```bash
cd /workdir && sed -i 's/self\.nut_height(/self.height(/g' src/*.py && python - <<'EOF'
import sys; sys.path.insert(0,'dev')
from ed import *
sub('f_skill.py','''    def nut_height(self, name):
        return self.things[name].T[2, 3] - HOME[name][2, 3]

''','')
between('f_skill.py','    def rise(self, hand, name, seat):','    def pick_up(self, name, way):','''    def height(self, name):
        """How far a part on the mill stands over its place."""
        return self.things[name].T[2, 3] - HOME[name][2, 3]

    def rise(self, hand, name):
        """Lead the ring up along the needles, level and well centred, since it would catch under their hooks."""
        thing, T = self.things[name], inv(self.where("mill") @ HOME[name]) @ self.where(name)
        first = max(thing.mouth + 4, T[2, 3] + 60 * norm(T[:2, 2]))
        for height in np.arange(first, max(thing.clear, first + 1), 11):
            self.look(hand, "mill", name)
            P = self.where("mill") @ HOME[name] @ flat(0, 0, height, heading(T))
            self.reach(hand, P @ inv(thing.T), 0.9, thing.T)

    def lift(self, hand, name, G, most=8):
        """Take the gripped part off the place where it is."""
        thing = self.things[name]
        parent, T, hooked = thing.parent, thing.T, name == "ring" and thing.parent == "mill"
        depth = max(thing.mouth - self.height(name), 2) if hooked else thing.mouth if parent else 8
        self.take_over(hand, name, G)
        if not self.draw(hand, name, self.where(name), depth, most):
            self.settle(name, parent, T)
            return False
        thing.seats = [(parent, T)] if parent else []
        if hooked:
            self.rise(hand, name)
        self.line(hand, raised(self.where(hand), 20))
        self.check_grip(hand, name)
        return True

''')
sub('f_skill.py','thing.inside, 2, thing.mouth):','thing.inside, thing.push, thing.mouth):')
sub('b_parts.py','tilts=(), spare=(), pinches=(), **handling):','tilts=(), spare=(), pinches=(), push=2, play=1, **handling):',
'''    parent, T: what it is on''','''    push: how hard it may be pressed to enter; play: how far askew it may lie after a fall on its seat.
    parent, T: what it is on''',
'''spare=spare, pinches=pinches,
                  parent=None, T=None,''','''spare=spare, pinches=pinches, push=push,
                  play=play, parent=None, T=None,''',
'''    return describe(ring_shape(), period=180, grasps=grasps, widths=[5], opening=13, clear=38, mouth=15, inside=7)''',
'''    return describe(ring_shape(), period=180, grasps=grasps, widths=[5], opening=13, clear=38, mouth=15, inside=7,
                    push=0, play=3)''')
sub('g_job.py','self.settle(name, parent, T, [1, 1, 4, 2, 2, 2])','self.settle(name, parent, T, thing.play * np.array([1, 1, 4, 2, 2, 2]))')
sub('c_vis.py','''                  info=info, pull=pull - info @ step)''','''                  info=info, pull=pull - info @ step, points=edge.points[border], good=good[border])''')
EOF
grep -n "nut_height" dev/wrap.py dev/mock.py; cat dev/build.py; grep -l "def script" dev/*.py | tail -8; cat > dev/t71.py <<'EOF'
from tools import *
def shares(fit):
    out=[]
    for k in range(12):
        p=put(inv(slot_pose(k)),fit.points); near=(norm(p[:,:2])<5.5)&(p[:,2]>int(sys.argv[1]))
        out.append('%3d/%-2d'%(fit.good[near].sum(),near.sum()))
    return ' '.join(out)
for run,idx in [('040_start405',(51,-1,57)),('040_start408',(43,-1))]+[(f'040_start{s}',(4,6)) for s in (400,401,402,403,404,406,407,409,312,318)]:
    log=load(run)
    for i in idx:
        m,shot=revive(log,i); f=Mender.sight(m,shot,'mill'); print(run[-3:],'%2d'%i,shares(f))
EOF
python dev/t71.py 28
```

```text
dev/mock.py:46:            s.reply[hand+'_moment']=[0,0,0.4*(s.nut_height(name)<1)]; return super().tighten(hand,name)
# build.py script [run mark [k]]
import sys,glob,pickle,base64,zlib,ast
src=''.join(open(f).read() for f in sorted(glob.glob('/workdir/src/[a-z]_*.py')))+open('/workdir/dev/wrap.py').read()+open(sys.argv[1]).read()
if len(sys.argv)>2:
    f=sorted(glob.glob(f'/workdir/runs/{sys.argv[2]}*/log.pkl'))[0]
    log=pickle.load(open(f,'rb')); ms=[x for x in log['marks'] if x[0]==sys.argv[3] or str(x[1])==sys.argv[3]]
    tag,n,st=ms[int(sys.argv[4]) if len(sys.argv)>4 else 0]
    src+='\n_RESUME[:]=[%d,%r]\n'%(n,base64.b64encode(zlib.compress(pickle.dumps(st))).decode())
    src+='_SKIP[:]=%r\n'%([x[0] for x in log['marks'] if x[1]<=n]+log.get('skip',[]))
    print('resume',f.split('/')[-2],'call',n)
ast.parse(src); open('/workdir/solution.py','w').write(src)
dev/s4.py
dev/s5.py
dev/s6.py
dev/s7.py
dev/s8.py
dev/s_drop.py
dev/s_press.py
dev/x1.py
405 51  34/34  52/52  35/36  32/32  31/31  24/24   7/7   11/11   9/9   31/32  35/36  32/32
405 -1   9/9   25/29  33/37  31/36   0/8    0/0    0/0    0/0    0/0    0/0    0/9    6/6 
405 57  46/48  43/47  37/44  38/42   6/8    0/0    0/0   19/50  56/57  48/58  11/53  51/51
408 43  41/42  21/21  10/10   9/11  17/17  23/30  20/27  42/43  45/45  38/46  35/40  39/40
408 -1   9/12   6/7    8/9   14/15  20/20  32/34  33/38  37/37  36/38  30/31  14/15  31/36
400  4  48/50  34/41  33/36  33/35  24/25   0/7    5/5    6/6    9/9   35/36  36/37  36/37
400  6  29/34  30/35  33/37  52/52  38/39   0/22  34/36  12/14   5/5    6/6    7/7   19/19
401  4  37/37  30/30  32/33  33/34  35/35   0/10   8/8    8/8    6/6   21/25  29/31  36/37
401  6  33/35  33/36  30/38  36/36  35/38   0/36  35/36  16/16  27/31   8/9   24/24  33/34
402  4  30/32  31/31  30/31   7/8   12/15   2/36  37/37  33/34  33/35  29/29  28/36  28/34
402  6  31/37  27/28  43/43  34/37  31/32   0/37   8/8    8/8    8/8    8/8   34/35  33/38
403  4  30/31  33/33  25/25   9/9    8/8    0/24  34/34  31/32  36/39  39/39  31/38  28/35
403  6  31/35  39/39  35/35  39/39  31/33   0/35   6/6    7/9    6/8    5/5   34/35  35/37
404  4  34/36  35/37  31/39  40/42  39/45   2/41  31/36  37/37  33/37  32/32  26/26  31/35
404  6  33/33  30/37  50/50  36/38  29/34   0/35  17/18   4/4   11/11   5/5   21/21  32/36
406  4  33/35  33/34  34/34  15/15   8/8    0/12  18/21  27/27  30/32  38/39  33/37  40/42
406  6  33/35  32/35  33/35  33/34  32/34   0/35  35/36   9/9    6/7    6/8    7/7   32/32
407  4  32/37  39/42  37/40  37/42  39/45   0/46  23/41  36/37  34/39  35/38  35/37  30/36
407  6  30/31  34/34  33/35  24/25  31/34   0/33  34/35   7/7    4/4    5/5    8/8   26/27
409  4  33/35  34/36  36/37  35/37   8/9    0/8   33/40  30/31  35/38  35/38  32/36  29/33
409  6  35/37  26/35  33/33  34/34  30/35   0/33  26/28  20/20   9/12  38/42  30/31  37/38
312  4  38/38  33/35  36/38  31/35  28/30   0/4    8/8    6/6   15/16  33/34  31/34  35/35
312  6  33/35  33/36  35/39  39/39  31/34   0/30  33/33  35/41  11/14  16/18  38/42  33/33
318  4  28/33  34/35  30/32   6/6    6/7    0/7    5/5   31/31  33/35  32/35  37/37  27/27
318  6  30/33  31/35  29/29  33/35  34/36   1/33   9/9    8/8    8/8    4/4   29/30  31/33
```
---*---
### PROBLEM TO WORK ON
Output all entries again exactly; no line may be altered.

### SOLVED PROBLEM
```bash
cd /workdir && sed -i 's/self\.nut_height(/self.height(/g' src/*.py && python - <<'EOF'
import sys; sys.path.insert(0,'dev')
from ed import *
sub('f_skill.py','''    def nut_height(self, name):
        return self.things[name].T[2, 3] - HOME[name][2, 3]

''','')
between('f_skill.py','    def rise(self, hand, name, seat):','    def pick_up(self, name, way):','''    def height(self, name):
        """How far a part on the mill stands over its place."""
        return self.things[name].T[2, 3] - HOME[name][2, 3]

    def rise(self, hand, name):
        """Lead the ring up along the needles, level and well centred, since it would catch under their hooks."""
        thing, T = self.things[name], inv(self.where("mill") @ HOME[name]) @ self.where(name)
        first = max(thing.mouth + 4, T[2, 3] + 60 * norm(T[:2, 2]))
        for height in np.arange(first, max(thing.clear, first + 1), 11):
            self.look(hand, "mill", name)
            P = self.where("mill") @ HOME[name] @ flat(0, 0, height, heading(T))
            self.reach(hand, P @ inv(thing.T), 0.9, thing.T)

    def lift(self, hand, name, G, most=8):
        """Take the gripped part off the place where it is."""
        thing = self.things[name]
        parent, T, hooked = thing.parent, thing.T, name == "ring" and thing.parent == "mill"
        depth = max(thing.mouth - self.height(name), 2) if hooked else thing.mouth if parent else 8
        self.take_over(hand, name, G)
        if not self.draw(hand, name, self.where(name), depth, most):
            self.settle(name, parent, T)
            return False
        thing.seats = [(parent, T)] if parent else []
        if hooked:
            self.rise(hand, name)
        self.line(hand, raised(self.where(hand), 20))
        self.check_grip(hand, name)
        return True

''')
sub('f_skill.py','thing.inside, 2, thing.mouth):','thing.inside, thing.push, thing.mouth):')
sub('b_parts.py','tilts=(), spare=(), pinches=(), **handling):','tilts=(), spare=(), pinches=(), push=2, play=1, **handling):',
'''    parent, T: what it is on''','''    push: how hard it may be pressed to enter; play: how far askew it may lie after a fall on its seat.
    parent, T: what it is on''',
'''spare=spare, pinches=pinches,
                  parent=None, T=None,''','''spare=spare, pinches=pinches, push=push,
                  play=play, parent=None, T=None,''',
'''    return describe(ring_shape(), period=180, grasps=grasps, widths=[5], opening=13, clear=38, mouth=15, inside=7)''',
'''    return describe(ring_shape(), period=180, grasps=grasps, widths=[5], opening=13, clear=38, mouth=15, inside=7,
                    push=0, play=3)''')
sub('g_job.py','self.settle(name, parent, T, [1, 1, 4, 2, 2, 2])','self.settle(name, parent, T, thing.play * np.array([1, 1, 4, 2, 2, 2]))')
sub('c_vis.py','''                  info=info, pull=pull - info @ step)''','''                  info=info, pull=pull - info @ step, points=edge.points[border], good=good[border])''')
EOF
grep -n "nut_height" dev/wrap.py dev/mock.py; cat dev/build.py; grep -l "def script" dev/*.py | tail -8; cat > dev/t71.py <<'EOF'
from tools import *
def shares(fit):
    out=[]
    for k in range(12):
        p=put(inv(slot_pose(k)),fit.points); near=(norm(p[:,:2])<5.5)&(p[:,2]>int(sys.argv[1]))
        out.append('%3d/%-2d'%(fit.good[near].sum(),near.sum()))
    return ' '.join(out)
for run,idx in [('040_start405',(51,-1,57)),('040_start408',(43,-1))]+[(f'040_start{s}',(4,6)) for s in (400,401,402,403,404,406,407,409,312,318)]:
    log=load(run)
    for i in idx:
        m,shot=revive(log,i); f=Mender.sight(m,shot,'mill'); print(run[-3:],'%2d'%i,shares(f))
EOF
python dev/t71.py 28
```

```text
dev/mock.py:46:            s.reply[hand+'_moment']=[0,0,0.4*(s.nut_height(name)<1)]; return super().tighten(hand,name)
# build.py script [run mark [k]]
import sys,glob,pickle,base64,zlib,ast
src=''.join(open(f).read() for f in sorted(glob.glob('/workdir/src/[a-z]_*.py')))+open('/workdir/dev/wrap.py').read()+open(sys.argv[1]).read()
if len(sys.argv)>2:
    f=sorted(glob.glob(f'/workdir/runs/{sys.argv[2]}*/log.pkl'))[0]
    log=pickle.load(open(f,'rb')); ms=[x for x in log['marks'] if x[0]==sys.argv[3] or str(x[1])==sys.argv[3]]
    tag,n,st=ms[int(sys.argv[4]) if len(sys.argv)>4 else 0]
    src+='\n_RESUME[:]=[%d,%r]\n'%(n,base64.b64encode(zlib.compress(pickle.dumps(st))).decode())
    src+='_SKIP[:]=%r\n'%([x[0] for x in log['marks'] if x[1]<=n]+log.get('skip',[]))
    print('resume',f.split('/')[-2],'call',n)
ast.parse(src); open('/workdir/solution.py','w').write(src)
dev/s4.py
dev/s5.py
dev/s6.py
dev/s7.py
dev/s8.py
dev/s_drop.py
dev/s_press.py
dev/x1.py
405 51  34/34  52/52  35/36  32/32  31/31  24/24   7/7   11/11   9/9   31/32  35/36  32/32
405 -1   9/9   25/29  33/37  31/36   0/8    0/0    0/0    0/0    0/0    0/0    0/9    6/6 
405 57  46/48  43/47  37/44  38/42   6/8    0/0    0/0   19/50  56/57  48/58  11/53  51/51
408 43  41/42  21/21  10/10   9/11  17/17  23/30  20/27  42/43  45/45  38/46  35/40  39/40
408 -1   9/12   6/7    8/9   14/15  20/20  32/34  33/38  37/37  36/38  30/31  14/15  31/36
400  4  48/50  34/41  33/36  33/35  24/25   0/7    5/5    6/6    9/9   35/36  36/37  36/37
400  6  29/34  30/35  33/37  52/52  38/39   0/22  34/36  12/14   5/5    6/6    7/7   19/19
401  4  37/37  30/30  32/33  33/34  35/35   0/10   8/8    8/8    6/6   21/25  29/31  36/37
401  6  33/35  33/36  30/38  36/36  35/38   0/36  35/36  16/16  27/31   8/9   24/24  33/34
402  4  30/32  31/31  30/31   7/8   12/15   2/36  37/37  33/34  33/35  29/29  28/36  28/34
402  6  31/37  27/28  43/43  34/37  31/32   0/37   8/8    8/8    8/8    8/8   34/35  33/38
403  4  30/31  33/33  25/25   9/9    8/8    0/24  34/34  31/32  36/39  39/39  31/38  28/35
403  6  31/35  39/39  35/35  39/39  31/33   0/35   6/6    7/9    6/8    5/5   34/35  35/37
404  4  34/36  35/37  31/39  40/42  39/45   2/41  31/36  37/37  33/37  32/32  26/26  31/35
404  6  33/33  30/37  50/50  36/38  29/34   0/35  17/18   4/4   11/11   5/5   21/21  32/36
406  4  33/35  33/34  34/34  15/15   8/8    0/12  18/21  27/27  30/32  38/39  33/37  40/42
406  6  33/35  32/35  33/35  33/34  32/34   0/35  35/36   9/9    6/7    6/8    7/7   32/32
407  4  32/37  39/42  37/40  37/42  39/45   0/46  23/41  36/37  34/39  35/38  35/37  30/36
407  6  30/31  34/34  33/35  24/25  31/34   0/33  34/35   7/7    4/4    5/5    8/8   26/27
409  4  33/35  34/36  36/37  35/37   8/9    0/8   33/40  30/31  35/38  35/38  32/36  29/33
409  6  35/37  26/35  33/33  34/34  30/35   0/33  26/28  20/20   9/12  38/42  30/31  37/38
312  4  38/38  33/35  36/38  31/35  28/30   0/4    8/8    6/6   15/16  33/34  31/34  35/35
312  6  33/35  33/36  35/39  39/39  31/34   0/30  33/33  35/41  11/14  16/18  38/42  33/33
318  4  28/33  34/35  30/32   6/6    6/7    0/7    5/5   31/31  33/35  32/35  37/37  27/27
318  6  30/33  31/35  29/29  33/35  34/36   1/33   9/9    8/8    8/8    4/4   29/30  31/33
```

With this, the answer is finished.